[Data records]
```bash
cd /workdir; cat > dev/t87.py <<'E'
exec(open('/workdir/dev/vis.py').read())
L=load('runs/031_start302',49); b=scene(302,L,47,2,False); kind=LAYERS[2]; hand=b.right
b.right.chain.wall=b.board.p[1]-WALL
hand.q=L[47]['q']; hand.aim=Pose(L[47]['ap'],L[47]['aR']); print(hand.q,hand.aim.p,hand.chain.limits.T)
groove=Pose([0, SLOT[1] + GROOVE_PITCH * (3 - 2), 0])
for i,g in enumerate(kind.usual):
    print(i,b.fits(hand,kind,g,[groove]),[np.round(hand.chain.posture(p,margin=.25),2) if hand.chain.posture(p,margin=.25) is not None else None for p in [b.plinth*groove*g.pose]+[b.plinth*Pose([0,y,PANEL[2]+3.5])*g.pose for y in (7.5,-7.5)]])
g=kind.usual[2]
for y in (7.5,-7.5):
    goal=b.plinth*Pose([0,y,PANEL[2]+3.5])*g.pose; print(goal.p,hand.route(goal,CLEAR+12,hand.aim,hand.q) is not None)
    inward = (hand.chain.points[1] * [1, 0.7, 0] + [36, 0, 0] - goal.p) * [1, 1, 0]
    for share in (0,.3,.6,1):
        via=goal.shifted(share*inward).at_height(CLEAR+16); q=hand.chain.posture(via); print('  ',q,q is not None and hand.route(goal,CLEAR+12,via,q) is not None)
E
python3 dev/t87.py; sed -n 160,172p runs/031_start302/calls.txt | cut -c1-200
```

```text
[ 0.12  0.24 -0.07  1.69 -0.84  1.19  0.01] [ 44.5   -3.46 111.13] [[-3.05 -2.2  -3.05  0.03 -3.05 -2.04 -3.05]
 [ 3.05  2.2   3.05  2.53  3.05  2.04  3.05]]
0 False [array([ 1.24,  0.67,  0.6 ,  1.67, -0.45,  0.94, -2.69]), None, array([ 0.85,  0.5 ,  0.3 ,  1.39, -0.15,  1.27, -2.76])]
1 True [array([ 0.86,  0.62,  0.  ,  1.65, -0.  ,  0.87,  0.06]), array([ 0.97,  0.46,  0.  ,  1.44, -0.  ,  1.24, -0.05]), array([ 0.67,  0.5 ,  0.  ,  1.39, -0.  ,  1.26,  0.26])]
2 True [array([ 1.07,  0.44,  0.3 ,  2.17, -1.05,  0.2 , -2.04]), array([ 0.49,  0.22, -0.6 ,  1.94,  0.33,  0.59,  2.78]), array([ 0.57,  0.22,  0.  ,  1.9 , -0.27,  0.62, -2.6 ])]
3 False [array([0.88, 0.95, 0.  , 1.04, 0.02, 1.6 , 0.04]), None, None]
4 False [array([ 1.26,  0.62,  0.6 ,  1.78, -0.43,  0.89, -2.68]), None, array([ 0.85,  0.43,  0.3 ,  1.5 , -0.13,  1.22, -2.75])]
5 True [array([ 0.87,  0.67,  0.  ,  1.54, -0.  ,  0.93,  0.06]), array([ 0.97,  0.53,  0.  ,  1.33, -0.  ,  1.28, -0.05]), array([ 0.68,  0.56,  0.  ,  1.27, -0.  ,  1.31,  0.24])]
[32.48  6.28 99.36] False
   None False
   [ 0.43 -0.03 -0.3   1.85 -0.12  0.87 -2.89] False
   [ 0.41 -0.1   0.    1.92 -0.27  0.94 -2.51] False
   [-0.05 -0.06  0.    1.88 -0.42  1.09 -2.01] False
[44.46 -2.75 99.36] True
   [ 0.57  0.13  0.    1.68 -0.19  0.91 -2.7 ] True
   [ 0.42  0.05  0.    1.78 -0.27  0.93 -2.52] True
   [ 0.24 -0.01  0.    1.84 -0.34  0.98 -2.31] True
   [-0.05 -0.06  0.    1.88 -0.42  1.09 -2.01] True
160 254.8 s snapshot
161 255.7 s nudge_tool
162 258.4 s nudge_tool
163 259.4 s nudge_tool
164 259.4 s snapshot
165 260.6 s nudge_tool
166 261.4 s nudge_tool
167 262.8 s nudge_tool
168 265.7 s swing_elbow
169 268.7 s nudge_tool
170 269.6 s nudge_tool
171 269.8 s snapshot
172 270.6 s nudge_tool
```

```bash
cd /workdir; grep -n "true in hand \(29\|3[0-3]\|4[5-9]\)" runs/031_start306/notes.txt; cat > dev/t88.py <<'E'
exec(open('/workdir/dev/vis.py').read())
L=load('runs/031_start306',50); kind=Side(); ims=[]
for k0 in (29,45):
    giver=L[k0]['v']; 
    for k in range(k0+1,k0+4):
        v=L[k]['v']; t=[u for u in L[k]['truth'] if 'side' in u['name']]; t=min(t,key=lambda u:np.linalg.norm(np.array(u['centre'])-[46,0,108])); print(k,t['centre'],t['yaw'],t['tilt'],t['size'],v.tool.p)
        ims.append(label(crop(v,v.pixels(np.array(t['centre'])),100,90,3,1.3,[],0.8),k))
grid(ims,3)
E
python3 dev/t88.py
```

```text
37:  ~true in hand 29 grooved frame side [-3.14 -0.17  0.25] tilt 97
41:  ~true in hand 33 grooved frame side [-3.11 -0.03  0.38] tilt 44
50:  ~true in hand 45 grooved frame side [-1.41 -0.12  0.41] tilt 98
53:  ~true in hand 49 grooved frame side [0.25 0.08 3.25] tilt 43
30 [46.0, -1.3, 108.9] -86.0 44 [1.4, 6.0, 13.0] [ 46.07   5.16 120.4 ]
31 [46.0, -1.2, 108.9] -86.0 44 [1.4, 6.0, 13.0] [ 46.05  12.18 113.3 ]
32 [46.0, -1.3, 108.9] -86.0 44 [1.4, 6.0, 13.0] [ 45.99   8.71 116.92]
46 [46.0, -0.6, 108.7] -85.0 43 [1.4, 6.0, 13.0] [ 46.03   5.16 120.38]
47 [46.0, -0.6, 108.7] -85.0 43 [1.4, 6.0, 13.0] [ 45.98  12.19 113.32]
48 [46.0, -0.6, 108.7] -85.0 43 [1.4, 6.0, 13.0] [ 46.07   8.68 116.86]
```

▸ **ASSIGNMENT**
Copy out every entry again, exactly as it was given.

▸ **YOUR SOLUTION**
```bash
cd /workdir; cat > dev/t87.py <<'E'
exec(open('/workdir/dev/vis.py').read())
L=load('runs/031_start302',49); b=scene(302,L,47,2,False); kind=LAYERS[2]; hand=b.right
b.right.chain.wall=b.board.p[1]-WALL
hand.q=L[47]['q']; hand.aim=Pose(L[47]['ap'],L[47]['aR']); print(hand.q,hand.aim.p,hand.chain.limits.T)
groove=Pose([0, SLOT[1] + GROOVE_PITCH * (3 - 2), 0])
for i,g in enumerate(kind.usual):
    print(i,b.fits(hand,kind,g,[groove]),[np.round(hand.chain.posture(p,margin=.25),2) if hand.chain.posture(p,margin=.25) is not None else None for p in [b.plinth*groove*g.pose]+[b.plinth*Pose([0,y,PANEL[2]+3.5])*g.pose for y in (7.5,-7.5)]])
g=kind.usual[2]
for y in (7.5,-7.5):
    goal=b.plinth*Pose([0,y,PANEL[2]+3.5])*g.pose; print(goal.p,hand.route(goal,CLEAR+12,hand.aim,hand.q) is not None)
    inward = (hand.chain.points[1] * [1, 0.7, 0] + [36, 0, 0] - goal.p) * [1, 1, 0]
    for share in (0,.3,.6,1):
        via=goal.shifted(share*inward).at_height(CLEAR+16); q=hand.chain.posture(via); print('  ',q,q is not None and hand.route(goal,CLEAR+12,via,q) is not None)
E
python3 dev/t87.py; sed -n 160,172p runs/031_start302/calls.txt | cut -c1-200
```

```text
[ 0.12  0.24 -0.07  1.69 -0.84  1.19  0.01] [ 44.5   -3.46 111.13] [[-3.05 -2.2  -3.05  0.03 -3.05 -2.04 -3.05]
 [ 3.05  2.2   3.05  2.53  3.05  2.04  3.05]]
0 False [array([ 1.24,  0.67,  0.6 ,  1.67, -0.45,  0.94, -2.69]), None, array([ 0.85,  0.5 ,  0.3 ,  1.39, -0.15,  1.27, -2.76])]
1 True [array([ 0.86,  0.62,  0.  ,  1.65, -0.  ,  0.87,  0.06]), array([ 0.97,  0.46,  0.  ,  1.44, -0.  ,  1.24, -0.05]), array([ 0.67,  0.5 ,  0.  ,  1.39, -0.  ,  1.26,  0.26])]
2 True [array([ 1.07,  0.44,  0.3 ,  2.17, -1.05,  0.2 , -2.04]), array([ 0.49,  0.22, -0.6 ,  1.94,  0.33,  0.59,  2.78]), array([ 0.57,  0.22,  0.  ,  1.9 , -0.27,  0.62, -2.6 ])]
3 False [array([0.88, 0.95, 0.  , 1.04, 0.02, 1.6 , 0.04]), None, None]
4 False [array([ 1.26,  0.62,  0.6 ,  1.78, -0.43,  0.89, -2.68]), None, array([ 0.85,  0.43,  0.3 ,  1.5 , -0.13,  1.22, -2.75])]
5 True [array([ 0.87,  0.67,  0.  ,  1.54, -0.  ,  0.93,  0.06]), array([ 0.97,  0.53,  0.  ,  1.33, -0.  ,  1.28, -0.05]), array([ 0.68,  0.56,  0.  ,  1.27, -0.  ,  1.31,  0.24])]
[32.48  6.28 99.36] False
   None False
   [ 0.43 -0.03 -0.3   1.85 -0.12  0.87 -2.89] False
   [ 0.41 -0.1   0.    1.92 -0.27  0.94 -2.51] False
   [-0.05 -0.06  0.    1.88 -0.42  1.09 -2.01] False
[44.46 -2.75 99.36] True
   [ 0.57  0.13  0.    1.68 -0.19  0.91 -2.7 ] True
   [ 0.42  0.05  0.    1.78 -0.27  0.93 -2.52] True
   [ 0.24 -0.01  0.    1.84 -0.34  0.98 -2.31] True
   [-0.05 -0.06  0.    1.88 -0.42  1.09 -2.01] True
160 254.8 s snapshot
161 255.7 s nudge_tool
162 258.4 s nudge_tool
163 259.4 s nudge_tool
164 259.4 s snapshot
165 260.6 s nudge_tool
166 261.4 s nudge_tool
167 262.8 s nudge_tool
168 265.7 s swing_elbow
169 268.7 s nudge_tool
170 269.6 s nudge_tool
171 269.8 s snapshot
172 270.6 s nudge_tool
```

```bash
cd /workdir; grep -n "true in hand \(29\|3[0-3]\|4[5-9]\)" runs/031_start306/notes.txt; cat > dev/t88.py <<'E'
exec(open('/workdir/dev/vis.py').read())
L=load('runs/031_start306',50); kind=Side(); ims=[]
for k0 in (29,45):
    giver=L[k0]['v']; 
    for k in range(k0+1,k0+4):
        v=L[k]['v']; t=[u for u in L[k]['truth'] if 'side' in u['name']]; t=min(t,key=lambda u:np.linalg.norm(np.array(u['centre'])-[46,0,108])); print(k,t['centre'],t['yaw'],t['tilt'],t['size'],v.tool.p)
        ims.append(label(crop(v,v.pixels(np.array(t['centre'])),100,90,3,1.3,[],0.8),k))
grid(ims,3)
E
python3 dev/t88.py
```

```text
37:  ~true in hand 29 grooved frame side [-3.14 -0.17  0.25] tilt 97
41:  ~true in hand 33 grooved frame side [-3.11 -0.03  0.38] tilt 44
50:  ~true in hand 45 grooved frame side [-1.41 -0.12  0.41] tilt 98
53:  ~true in hand 49 grooved frame side [0.25 0.08 3.25] tilt 43
30 [46.0, -1.3, 108.9] -86.0 44 [1.4, 6.0, 13.0] [ 46.07   5.16 120.4 ]
31 [46.0, -1.2, 108.9] -86.0 44 [1.4, 6.0, 13.0] [ 46.05  12.18 113.3 ]
32 [46.0, -1.3, 108.9] -86.0 44 [1.4, 6.0, 13.0] [ 45.99   8.71 116.92]
46 [46.0, -0.6, 108.7] -85.0 43 [1.4, 6.0, 13.0] [ 46.03   5.16 120.38]
47 [46.0, -0.6, 108.7] -85.0 43 [1.4, 6.0, 13.0] [ 45.98  12.19 113.32]
48 [46.0, -0.6, 108.7] -85.0 43 [1.4, 6.0, 13.0] [ 46.07   8.68 116.86]
```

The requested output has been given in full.